Verstappen, privé de champagne : "On tue le sport avec les décisions débiles"

Max Verstappen a techniquement franchi la ligne d'arrivée en troisième position après être parti de la 18e place de la grille. Las, le gain de sa dernière position fut discutable aux yeux des commissaires.

Max Verstappen pensait s’être emparé d’une troisième place cherchée au chausse-pied et à la force de la volonté, en dépassant Kimi Räikkönen de manière hardie dans le dernier secteur de l’ultime tour de course.

Élu Pilote du Jour après une grande remontée, le pilote Hollandais, qui plaçait sous pression les deux pilotes Ferrari dans les derniers kilomètres de course, était revenu inéluctablement sur Räikkönen dans les derniers hectomètres, jusqu’à porter une attaque de toute beauté en prenant une trajectoire osée, mais attaquant à quatre roues le vibreur intérieur du virage 17.

Félicité par son team manager Christian Horner et se délectant à la radio de la manœuvre dans le tour de décélération, Verstappen est pourtant passé par un autre éventail d’émotions, après qu’une pénalité de 5 secondes rapidement décidée par les commissaires l'a contraint à quitter la salle de préparation au podium et à céder sa place sur le podium à Räikkönen.

"Tout le monde sort large, moi compris," a-t-il commenté à l'arrivée. "Au virage 9, on peut sortir large ; au virage 19, on peut sortir de la piste, personne ne dit rien. Bottas m'a dépassé en sortant de la piste et personne n'y a rien fait. Ce n'est pas bien pour la F1. Il faudrait que le règlement soit clair."

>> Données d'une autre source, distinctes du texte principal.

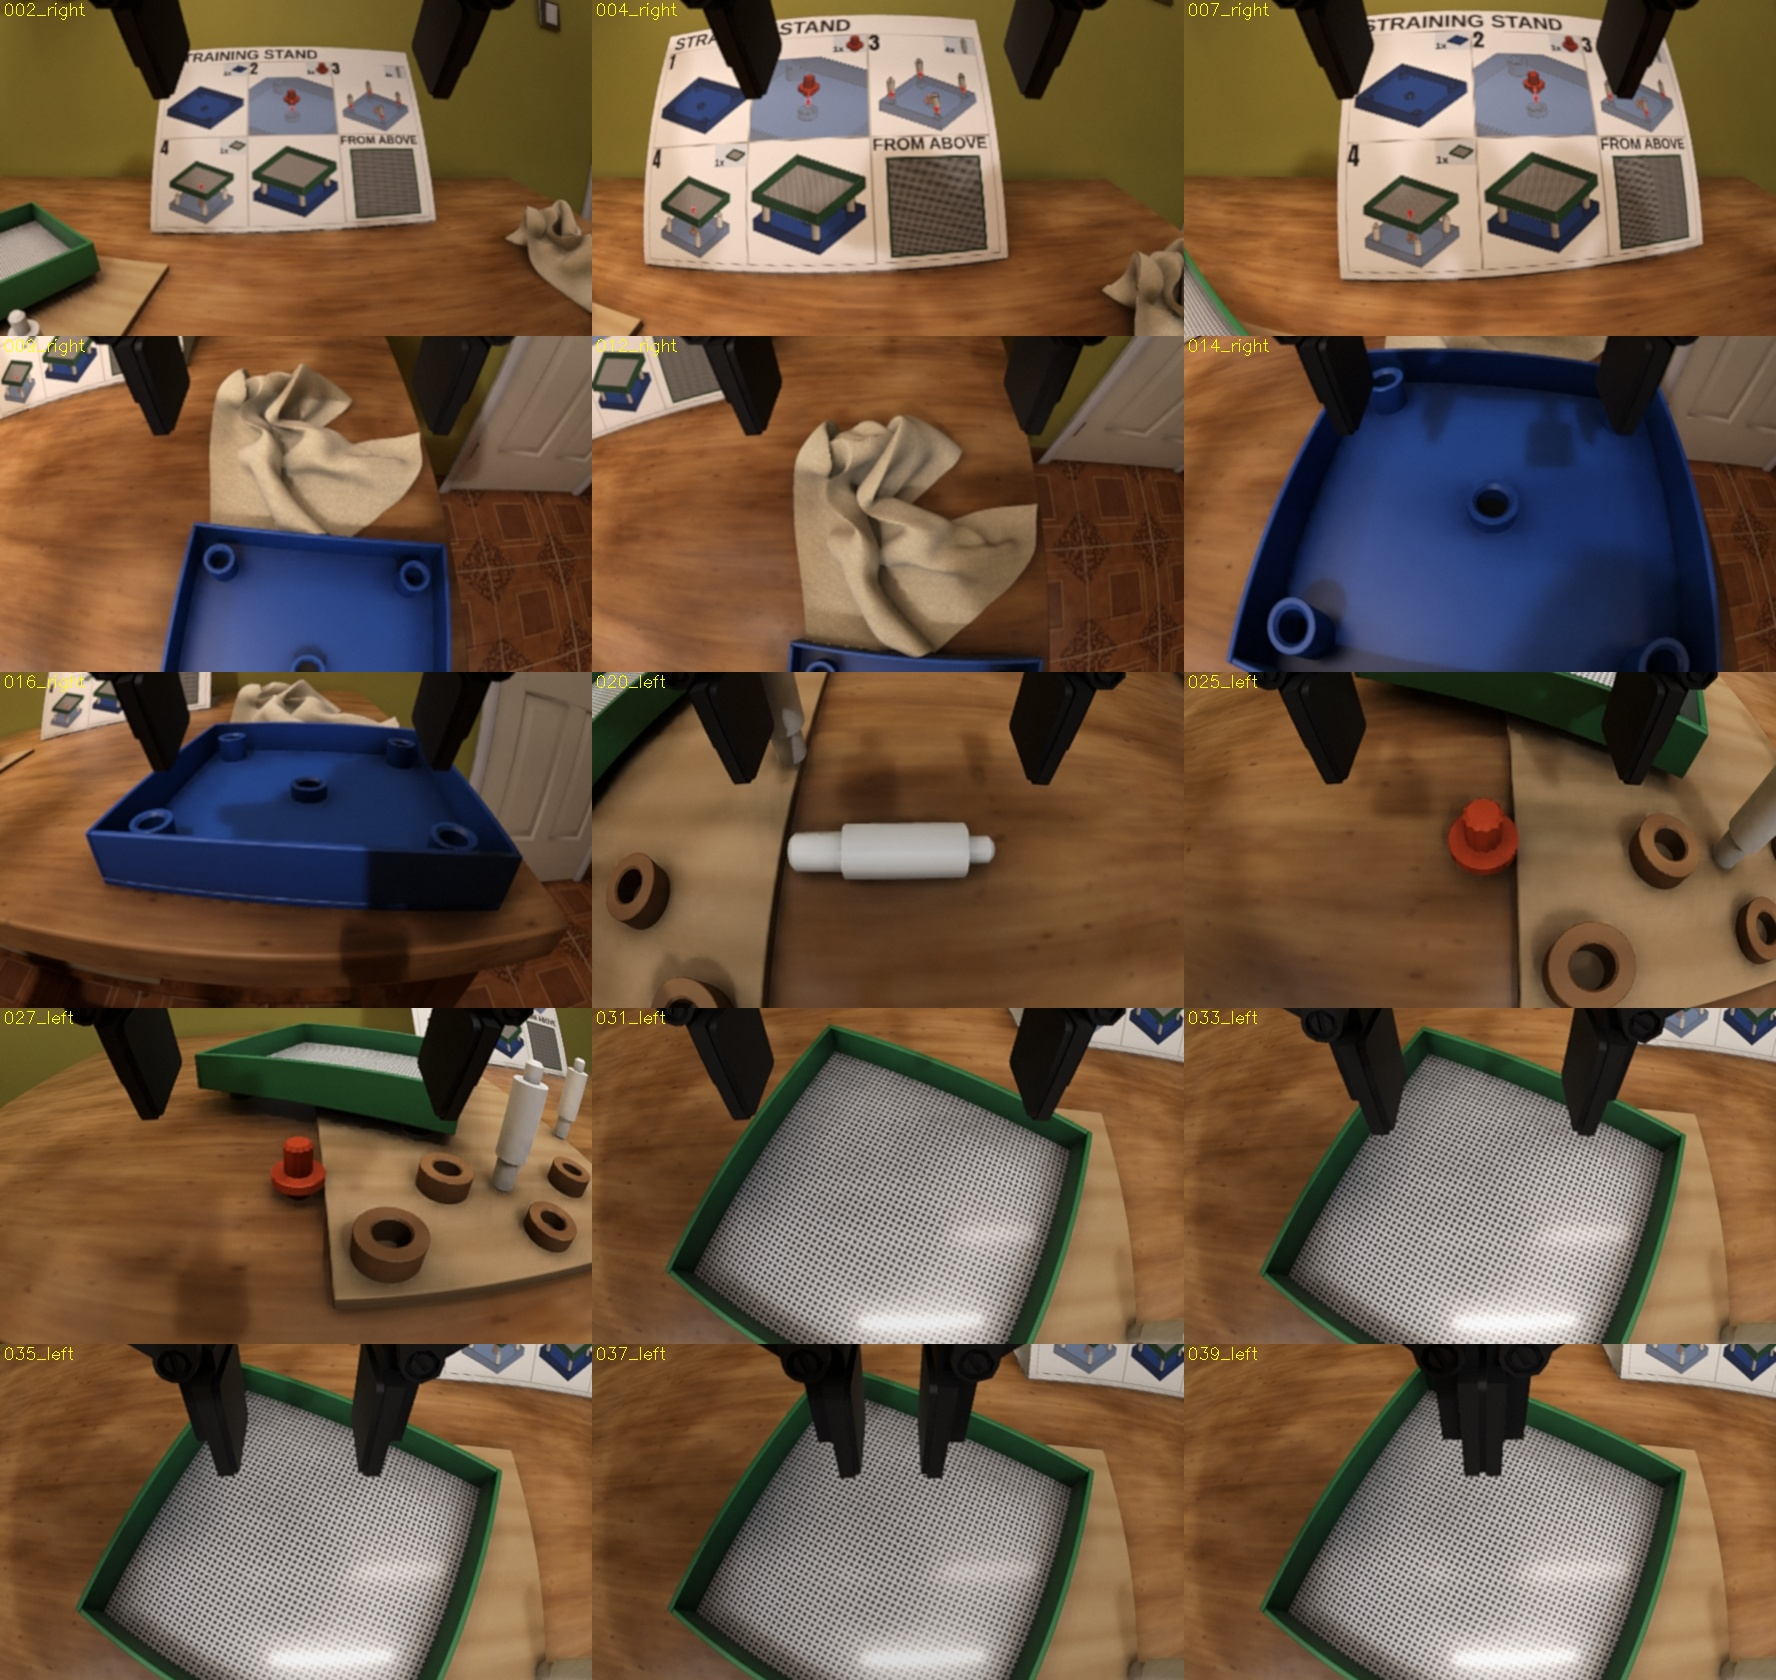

"La pénalité moteur, c'est comme ça. Nous avons fait une très bonne course, mais avec ces décisions débiles, on tue le sport. J'espère que les fans n'aimeront pas cette décision et qu'ils ne viendront pas l'an prochain."

Impressionné par le brio de son pilote dont il a renouvelé le contrat jusqu'au terme de la saison 2020, Christian Horner n'a laissé aucun doute sur son sentiment à l'égard de la pénalité.

"Incroyablement sévère de donner une pénalité à Max pour ça. Il y avait des voitures hors de la piste toute la journée aujourd'hui. Ce n'est pas bien. Nous allons regarder ça. Pour moi, c'était de la course dure mais juste. C'est une erreur de jugement de la part des commissaires de prendre cette décision. Il y avait des voitures hors de la piste en permanence depuis le début du week-end", a regretté le Britannique au micro de Sky Sports F1.

Une course d'attaque et de décalage stratégique

Avant cela, Verstappen avait pris le départ de la course depuis une lointaine 18e position sur la grille, héritage d’une pénalité de 15 places pour raison mécanique. Chaussé des pneus supertendres, le Néerlandais avait prolongé son premier relais avec application et s’était même permis d’occuper la tête de la course une fois les leaders passés par la pitlane pour changer leurs gommes ultratendres.

Arrêté au 25e passage, Verstappen a poursuivi un effort intense en ultratendres dans les 13 boucles suivantes, et provoqué une réaction en chaîne des leaders après son second arrêt, contraints de ne laisser aucune chance au pilote Red Bull pour une éventuelle remontée éclair en toute fin de course, avec des pneus neufs potentiellement 1"5 plus rapides au tour.

L’attaque de Verstappen lui a cependant permis de s’offrir le scalp d’un Bottas à l’agonie pneumatique en fin de course, quelques instants avant que le Finlandais n’observe un arrêt indésirable au 53e des 55 passages.

La pénalité de cinq secondes de Verstappen signifie qu’il boucle le GP des États-Unis en quatrième place. Les 12 points l’accompagnant le maintiennent en sixième position du Championnat du monde, à 40 points de Kimi Räikkönen.